The kid looked back, but leaped from the window and made his escape. Declan waited.

A few minutes passed and Declan was about to give up and make his own way out, when he heard someone coming in through the back door, the same way he’d come in. He kept quiet and waited. The stairs creaked slightly as the kid made his way up in a more elegant manner than Declan had.

A face peered over the top step of the stairs and Declan remained quiet and still. He didn’t smile but managed to keep the usual bad-tempered glare from his expression – the best he could manage at a silent welcome.
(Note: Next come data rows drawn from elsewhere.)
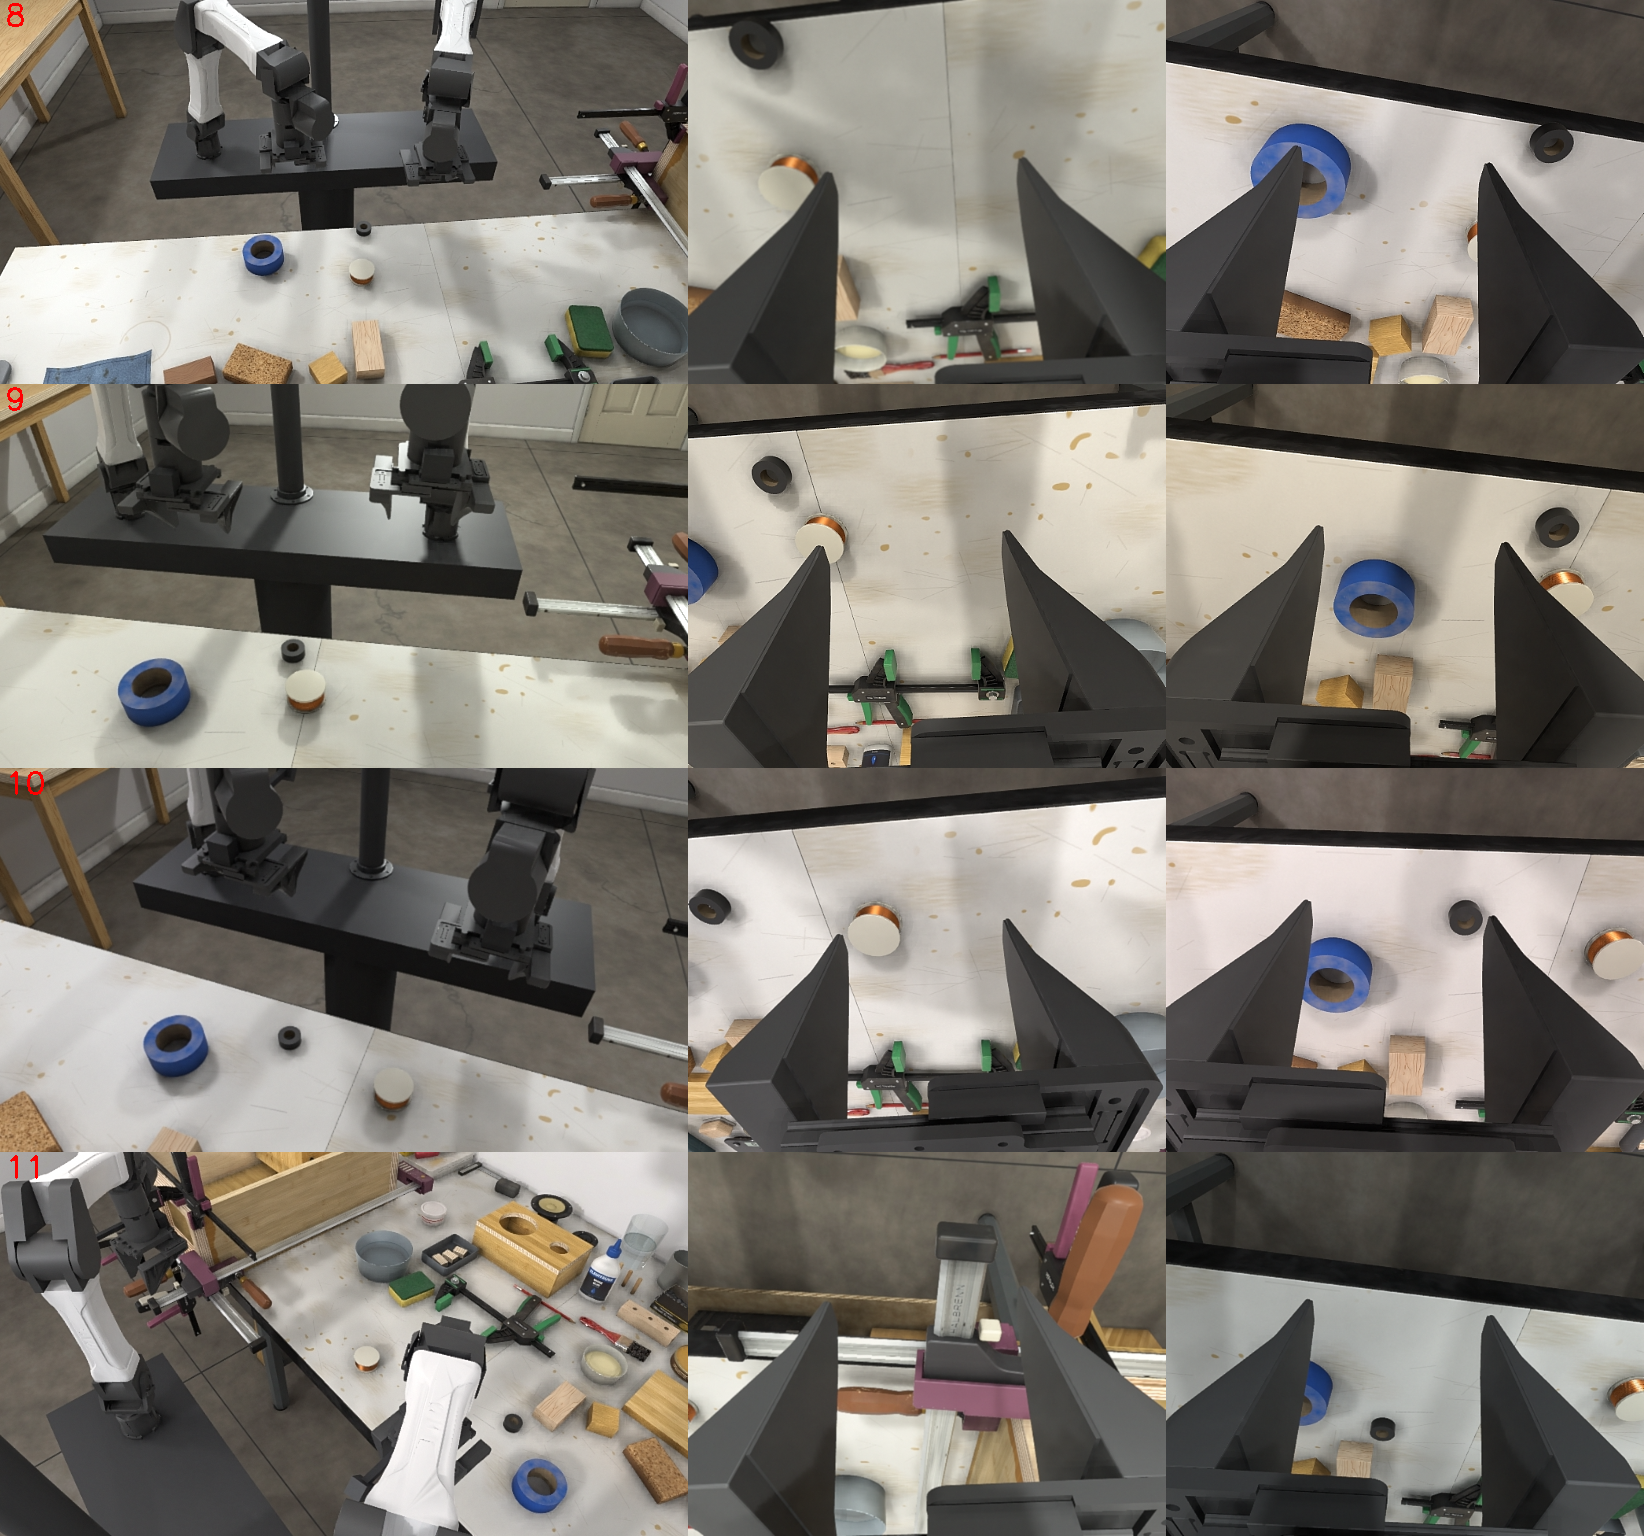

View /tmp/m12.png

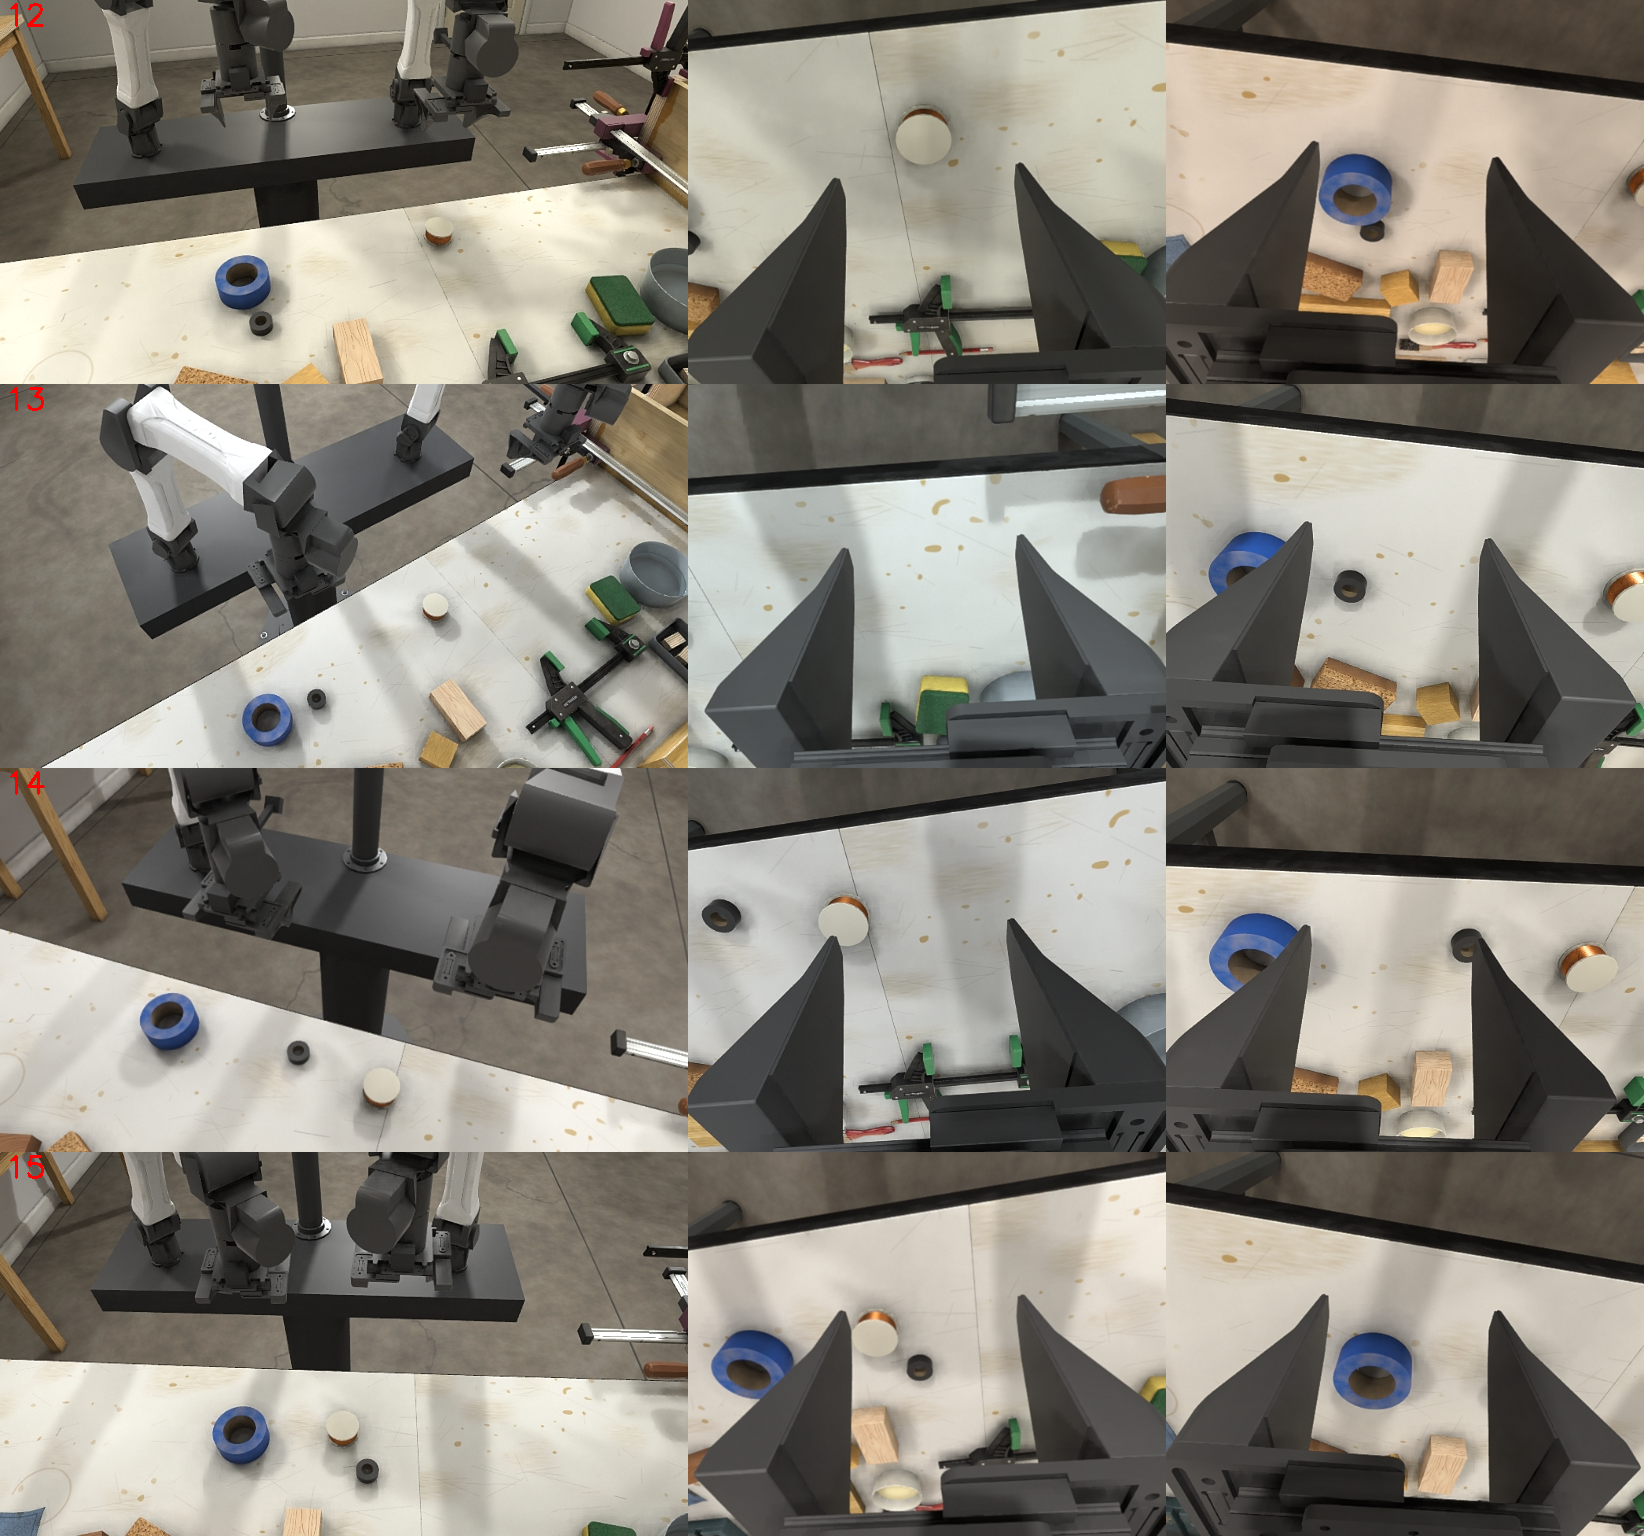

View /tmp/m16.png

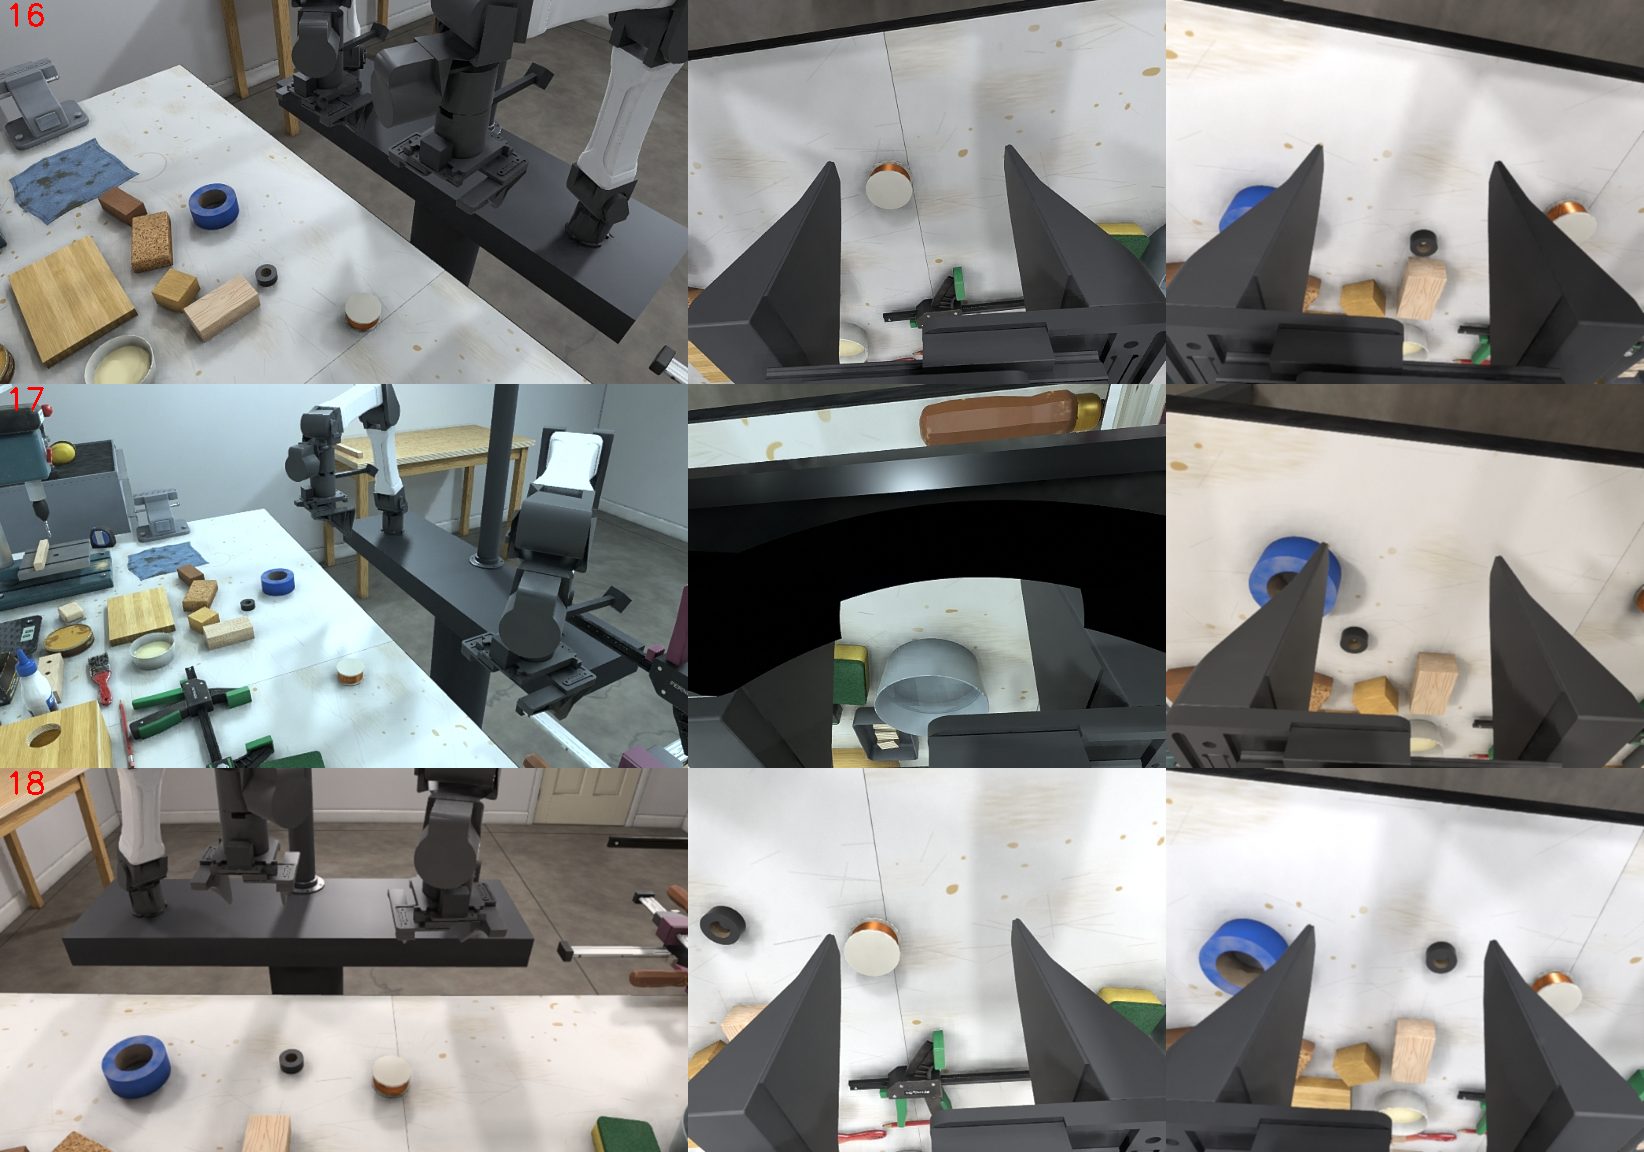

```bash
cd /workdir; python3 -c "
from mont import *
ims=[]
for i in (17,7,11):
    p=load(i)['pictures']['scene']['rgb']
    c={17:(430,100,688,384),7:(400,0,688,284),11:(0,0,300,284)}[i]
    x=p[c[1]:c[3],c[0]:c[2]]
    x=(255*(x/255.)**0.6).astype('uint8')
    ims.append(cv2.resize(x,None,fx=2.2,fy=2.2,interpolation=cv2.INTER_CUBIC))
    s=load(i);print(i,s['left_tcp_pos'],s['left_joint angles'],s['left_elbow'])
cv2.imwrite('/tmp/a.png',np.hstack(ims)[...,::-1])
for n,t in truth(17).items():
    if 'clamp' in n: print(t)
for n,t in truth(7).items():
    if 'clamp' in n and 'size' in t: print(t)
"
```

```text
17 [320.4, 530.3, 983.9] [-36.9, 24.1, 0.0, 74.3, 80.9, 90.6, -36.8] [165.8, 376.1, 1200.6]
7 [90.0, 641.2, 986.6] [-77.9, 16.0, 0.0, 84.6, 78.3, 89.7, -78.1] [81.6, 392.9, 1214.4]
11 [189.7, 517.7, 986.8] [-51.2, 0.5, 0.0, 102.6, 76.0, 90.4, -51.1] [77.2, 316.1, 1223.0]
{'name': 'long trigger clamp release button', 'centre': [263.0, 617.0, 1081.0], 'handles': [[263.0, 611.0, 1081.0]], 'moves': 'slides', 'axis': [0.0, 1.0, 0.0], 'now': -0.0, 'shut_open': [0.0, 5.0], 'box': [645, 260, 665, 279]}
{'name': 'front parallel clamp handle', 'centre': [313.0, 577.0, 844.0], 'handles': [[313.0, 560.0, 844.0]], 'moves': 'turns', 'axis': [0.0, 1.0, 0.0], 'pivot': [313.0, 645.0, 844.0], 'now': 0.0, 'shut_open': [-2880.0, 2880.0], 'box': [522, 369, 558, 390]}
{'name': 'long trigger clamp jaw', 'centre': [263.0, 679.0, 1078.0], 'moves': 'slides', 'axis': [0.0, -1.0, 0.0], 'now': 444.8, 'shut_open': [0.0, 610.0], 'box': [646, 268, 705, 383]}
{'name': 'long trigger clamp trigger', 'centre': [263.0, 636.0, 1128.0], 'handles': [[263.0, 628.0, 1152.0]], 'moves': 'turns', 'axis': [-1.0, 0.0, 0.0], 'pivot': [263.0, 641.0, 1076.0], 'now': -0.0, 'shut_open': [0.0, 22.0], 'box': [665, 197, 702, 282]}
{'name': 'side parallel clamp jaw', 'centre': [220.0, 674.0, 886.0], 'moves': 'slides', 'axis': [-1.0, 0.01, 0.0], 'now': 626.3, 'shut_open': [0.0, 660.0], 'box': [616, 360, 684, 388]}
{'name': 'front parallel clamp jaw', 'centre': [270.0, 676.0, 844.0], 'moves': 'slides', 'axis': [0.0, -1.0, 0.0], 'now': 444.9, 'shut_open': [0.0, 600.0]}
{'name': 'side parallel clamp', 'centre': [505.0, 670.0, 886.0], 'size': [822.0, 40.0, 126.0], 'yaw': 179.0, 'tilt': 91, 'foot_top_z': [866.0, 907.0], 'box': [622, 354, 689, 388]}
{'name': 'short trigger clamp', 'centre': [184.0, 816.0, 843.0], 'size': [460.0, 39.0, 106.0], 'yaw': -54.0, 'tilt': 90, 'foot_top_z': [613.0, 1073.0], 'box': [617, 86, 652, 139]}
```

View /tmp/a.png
“Come on up, kid,” he said. “I’m not here to hurt you.”

“Are you here to take the stuff I stole?”

“A word of advice, kid,” he said. “Never admit you stole anything. You found it and was trying to find the rightful owner, OK?”

After a moment of thought, the kid nodded. “Yeah, that makes sense.”

“Where are you from?” Declan said.

“Nah, I’m not telling you that,” the kid said with a sideways glance and a sideways smile.

“Fair enough. Name?”

“Charlotte.”

Declan prided himself on never getting taken by surprise, but his eyebrows flicked in much the same way the kid’s had earlier when she saw him looking down from the balcony.

“Yeah, that won’t work,” Declan said.

“Yeah, I realise that,” she said. “How about a nickname?”

“You have one to hand?”

“No, not really. My dad used to call me Squib.”

“Squid?”

She laughed. “No, Squib, with a buh.”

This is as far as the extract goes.